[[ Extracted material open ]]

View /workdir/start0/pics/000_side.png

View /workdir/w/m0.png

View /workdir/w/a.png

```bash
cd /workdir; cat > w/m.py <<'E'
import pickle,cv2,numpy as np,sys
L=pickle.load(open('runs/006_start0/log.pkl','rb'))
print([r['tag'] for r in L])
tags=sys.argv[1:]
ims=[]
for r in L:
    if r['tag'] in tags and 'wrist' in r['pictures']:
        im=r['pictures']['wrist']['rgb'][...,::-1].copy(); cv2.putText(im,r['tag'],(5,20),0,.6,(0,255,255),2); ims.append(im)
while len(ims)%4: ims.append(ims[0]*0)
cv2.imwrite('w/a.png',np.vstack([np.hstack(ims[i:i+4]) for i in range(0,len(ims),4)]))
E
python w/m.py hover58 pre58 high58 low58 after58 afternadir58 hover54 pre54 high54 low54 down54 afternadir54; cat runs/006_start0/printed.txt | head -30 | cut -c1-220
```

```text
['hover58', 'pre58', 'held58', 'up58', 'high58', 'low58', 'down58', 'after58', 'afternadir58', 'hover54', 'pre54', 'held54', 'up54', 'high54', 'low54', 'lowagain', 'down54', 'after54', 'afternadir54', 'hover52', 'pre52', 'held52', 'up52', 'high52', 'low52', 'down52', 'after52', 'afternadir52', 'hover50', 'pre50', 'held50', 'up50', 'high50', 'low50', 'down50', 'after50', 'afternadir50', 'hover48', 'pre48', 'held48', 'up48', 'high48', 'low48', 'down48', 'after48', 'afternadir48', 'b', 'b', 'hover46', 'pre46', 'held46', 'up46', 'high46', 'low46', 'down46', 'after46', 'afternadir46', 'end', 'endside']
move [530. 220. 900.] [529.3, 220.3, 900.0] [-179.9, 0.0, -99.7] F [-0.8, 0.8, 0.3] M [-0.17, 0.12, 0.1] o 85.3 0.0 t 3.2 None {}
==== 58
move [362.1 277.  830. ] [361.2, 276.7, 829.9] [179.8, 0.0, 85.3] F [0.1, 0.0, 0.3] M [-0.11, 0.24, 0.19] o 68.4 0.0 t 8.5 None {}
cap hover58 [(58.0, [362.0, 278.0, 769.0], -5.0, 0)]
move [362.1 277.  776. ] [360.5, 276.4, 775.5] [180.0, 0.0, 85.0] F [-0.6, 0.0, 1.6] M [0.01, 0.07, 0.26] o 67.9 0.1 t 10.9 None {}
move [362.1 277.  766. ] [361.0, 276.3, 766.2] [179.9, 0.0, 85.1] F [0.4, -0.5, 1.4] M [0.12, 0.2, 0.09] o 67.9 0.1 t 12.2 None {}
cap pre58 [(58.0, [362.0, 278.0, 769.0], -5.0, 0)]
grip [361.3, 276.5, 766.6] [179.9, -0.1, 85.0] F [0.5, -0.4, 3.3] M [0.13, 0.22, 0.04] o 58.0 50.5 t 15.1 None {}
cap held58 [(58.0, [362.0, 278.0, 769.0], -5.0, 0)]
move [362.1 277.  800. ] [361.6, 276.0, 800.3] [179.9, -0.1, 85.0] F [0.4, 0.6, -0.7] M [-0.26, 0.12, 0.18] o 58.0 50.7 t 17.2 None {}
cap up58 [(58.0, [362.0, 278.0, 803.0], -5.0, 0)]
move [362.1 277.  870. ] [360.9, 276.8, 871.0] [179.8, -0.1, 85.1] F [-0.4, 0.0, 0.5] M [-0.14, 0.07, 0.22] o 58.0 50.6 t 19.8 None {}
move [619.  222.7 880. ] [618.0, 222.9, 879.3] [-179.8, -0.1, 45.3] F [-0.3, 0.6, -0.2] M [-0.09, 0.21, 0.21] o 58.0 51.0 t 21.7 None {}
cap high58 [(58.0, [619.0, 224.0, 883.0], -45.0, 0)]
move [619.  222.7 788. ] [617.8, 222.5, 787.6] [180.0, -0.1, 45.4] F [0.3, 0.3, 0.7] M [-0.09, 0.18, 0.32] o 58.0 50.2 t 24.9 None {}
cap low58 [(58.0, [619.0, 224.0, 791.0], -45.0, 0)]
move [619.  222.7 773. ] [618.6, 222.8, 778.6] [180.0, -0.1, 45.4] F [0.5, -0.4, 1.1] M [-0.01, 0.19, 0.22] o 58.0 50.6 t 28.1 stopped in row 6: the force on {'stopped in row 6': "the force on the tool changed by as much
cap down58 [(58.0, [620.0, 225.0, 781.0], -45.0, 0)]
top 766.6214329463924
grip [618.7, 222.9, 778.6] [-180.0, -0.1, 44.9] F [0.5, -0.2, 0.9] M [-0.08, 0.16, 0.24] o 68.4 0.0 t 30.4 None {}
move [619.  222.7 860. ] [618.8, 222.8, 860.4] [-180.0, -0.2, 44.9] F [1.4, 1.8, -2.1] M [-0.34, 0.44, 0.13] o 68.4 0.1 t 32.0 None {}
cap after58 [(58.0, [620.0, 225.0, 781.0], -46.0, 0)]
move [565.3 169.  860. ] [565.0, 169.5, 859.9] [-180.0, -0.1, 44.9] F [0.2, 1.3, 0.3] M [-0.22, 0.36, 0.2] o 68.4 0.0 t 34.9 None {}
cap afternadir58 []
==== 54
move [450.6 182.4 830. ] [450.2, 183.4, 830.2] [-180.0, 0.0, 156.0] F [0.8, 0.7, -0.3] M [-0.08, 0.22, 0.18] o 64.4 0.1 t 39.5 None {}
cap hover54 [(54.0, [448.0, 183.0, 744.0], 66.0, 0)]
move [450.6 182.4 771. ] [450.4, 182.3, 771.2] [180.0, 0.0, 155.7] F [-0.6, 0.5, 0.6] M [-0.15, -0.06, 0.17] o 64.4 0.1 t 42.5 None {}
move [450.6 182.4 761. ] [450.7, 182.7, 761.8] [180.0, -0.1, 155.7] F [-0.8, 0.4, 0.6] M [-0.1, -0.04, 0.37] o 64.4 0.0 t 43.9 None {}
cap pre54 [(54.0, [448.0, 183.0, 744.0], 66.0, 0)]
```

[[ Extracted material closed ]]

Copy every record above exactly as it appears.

View /workdir/start0/pics/000_side.png

View /workdir/w/m0.png

View /workdir/w/a.png

```bash
cd /workdir; cat > w/m.py <<'E'
import pickle,cv2,numpy as np,sys
L=pickle.load(open('runs/006_start0/log.pkl','rb'))
print([r['tag'] for r in L])
tags=sys.argv[1:]
ims=[]
for r in L:
    if r['tag'] in tags and 'wrist' in r['pictures']:
        im=r['pictures']['wrist']['rgb'][...,::-1].copy(); cv2.putText(im,r['tag'],(5,20),0,.6,(0,255,255),2); ims.append(im)
while len(ims)%4: ims.append(ims[0]*0)
cv2.imwrite('w/a.png',np.vstack([np.hstack(ims[i:i+4]) for i in range(0,len(ims),4)]))
E
python w/m.py hover58 pre58 high58 low58 after58 afternadir58 hover54 pre54 high54 low54 down54 afternadir54; cat runs/006_start0/printed.txt | head -30 | cut -c1-220
```

```text
['hover58', 'pre58', 'held58', 'up58', 'high58', 'low58', 'down58', 'after58', 'afternadir58', 'hover54', 'pre54', 'held54', 'up54', 'high54', 'low54', 'lowagain', 'down54', 'after54', 'afternadir54', 'hover52', 'pre52', 'held52', 'up52', 'high52', 'low52', 'down52', 'after52', 'afternadir52', 'hover50', 'pre50', 'held50', 'up50', 'high50', 'low50', 'down50', 'after50', 'afternadir50', 'hover48', 'pre48', 'held48', 'up48', 'high48', 'low48', 'down48', 'after48', 'afternadir48', 'b', 'b', 'hover46', 'pre46', 'held46', 'up46', 'high46', 'low46', 'down46', 'after46', 'afternadir46', 'end', 'endside']
move [530. 220. 900.] [529.3, 220.3, 900.0] [-179.9, 0.0, -99.7] F [-0.8, 0.8, 0.3] M [-0.17, 0.12, 0.1] o 85.3 0.0 t 3.2 None {}
==== 58
move [362.1 277.  830. ] [361.2, 276.7, 829.9] [179.8, 0.0, 85.3] F [0.1, 0.0, 0.3] M [-0.11, 0.24, 0.19] o 68.4 0.0 t 8.5 None {}
cap hover58 [(58.0, [362.0, 278.0, 769.0], -5.0, 0)]
move [362.1 277.  776. ] [360.5, 276.4, 775.5] [180.0, 0.0, 85.0] F [-0.6, 0.0, 1.6] M [0.01, 0.07, 0.26] o 67.9 0.1 t 10.9 None {}
move [362.1 277.  766. ] [361.0, 276.3, 766.2] [179.9, 0.0, 85.1] F [0.4, -0.5, 1.4] M [0.12, 0.2, 0.09] o 67.9 0.1 t 12.2 None {}
cap pre58 [(58.0, [362.0, 278.0, 769.0], -5.0, 0)]
grip [361.3, 276.5, 766.6] [179.9, -0.1, 85.0] F [0.5, -0.4, 3.3] M [0.13, 0.22, 0.04] o 58.0 50.5 t 15.1 None {}
cap held58 [(58.0, [362.0, 278.0, 769.0], -5.0, 0)]
move [362.1 277.  800. ] [361.6, 276.0, 800.3] [179.9, -0.1, 85.0] F [0.4, 0.6, -0.7] M [-0.26, 0.12, 0.18] o 58.0 50.7 t 17.2 None {}
cap up58 [(58.0, [362.0, 278.0, 803.0], -5.0, 0)]
move [362.1 277.  870. ] [360.9, 276.8, 871.0] [179.8, -0.1, 85.1] F [-0.4, 0.0, 0.5] M [-0.14, 0.07, 0.22] o 58.0 50.6 t 19.8 None {}
move [619.  222.7 880. ] [618.0, 222.9, 879.3] [-179.8, -0.1, 45.3] F [-0.3, 0.6, -0.2] M [-0.09, 0.21, 0.21] o 58.0 51.0 t 21.7 None {}
cap high58 [(58.0, [619.0, 224.0, 883.0], -45.0, 0)]
move [619.  222.7 788. ] [617.8, 222.5, 787.6] [180.0, -0.1, 45.4] F [0.3, 0.3, 0.7] M [-0.09, 0.18, 0.32] o 58.0 50.2 t 24.9 None {}
cap low58 [(58.0, [619.0, 224.0, 791.0], -45.0, 0)]
move [619.  222.7 773. ] [618.6, 222.8, 778.6] [180.0, -0.1, 45.4] F [0.5, -0.4, 1.1] M [-0.01, 0.19, 0.22] o 58.0 50.6 t 28.1 stopped in row 6: the force on {'stopped in row 6': "the force on the tool changed by as much
cap down58 [(58.0, [620.0, 225.0, 781.0], -45.0, 0)]
top 766.6214329463924
grip [618.7, 222.9, 778.6] [-180.0, -0.1, 44.9] F [0.5, -0.2, 0.9] M [-0.08, 0.16, 0.24] o 68.4 0.0 t 30.4 None {}
move [619.  222.7 860. ] [618.8, 222.8, 860.4] [-180.0, -0.2, 44.9] F [1.4, 1.8, -2.1] M [-0.34, 0.44, 0.13] o 68.4 0.1 t 32.0 None {}
cap after58 [(58.0, [620.0, 225.0, 781.0], -46.0, 0)]
move [565.3 169.  860. ] [565.0, 169.5, 859.9] [-180.0, -0.1, 44.9] F [0.2, 1.3, 0.3] M [-0.22, 0.36, 0.2] o 68.4 0.0 t 34.9 None {}
cap afternadir58 []
==== 54
move [450.6 182.4 830. ] [450.2, 183.4, 830.2] [-180.0, 0.0, 156.0] F [0.8, 0.7, -0.3] M [-0.08, 0.22, 0.18] o 64.4 0.1 t 39.5 None {}
cap hover54 [(54.0, [448.0, 183.0, 744.0], 66.0, 0)]
move [450.6 182.4 771. ] [450.4, 182.3, 771.2] [180.0, 0.0, 155.7] F [-0.6, 0.5, 0.6] M [-0.15, -0.06, 0.17] o 64.4 0.1 t 42.5 None {}
move [450.6 182.4 761. ] [450.7, 182.7, 761.8] [180.0, -0.1, 155.7] F [-0.8, 0.4, 0.6] M [-0.1, -0.04, 0.37] o 64.4 0.0 t 43.9 None {}
cap pre54 [(54.0, [448.0, 183.0, 744.0], 66.0, 0)]
```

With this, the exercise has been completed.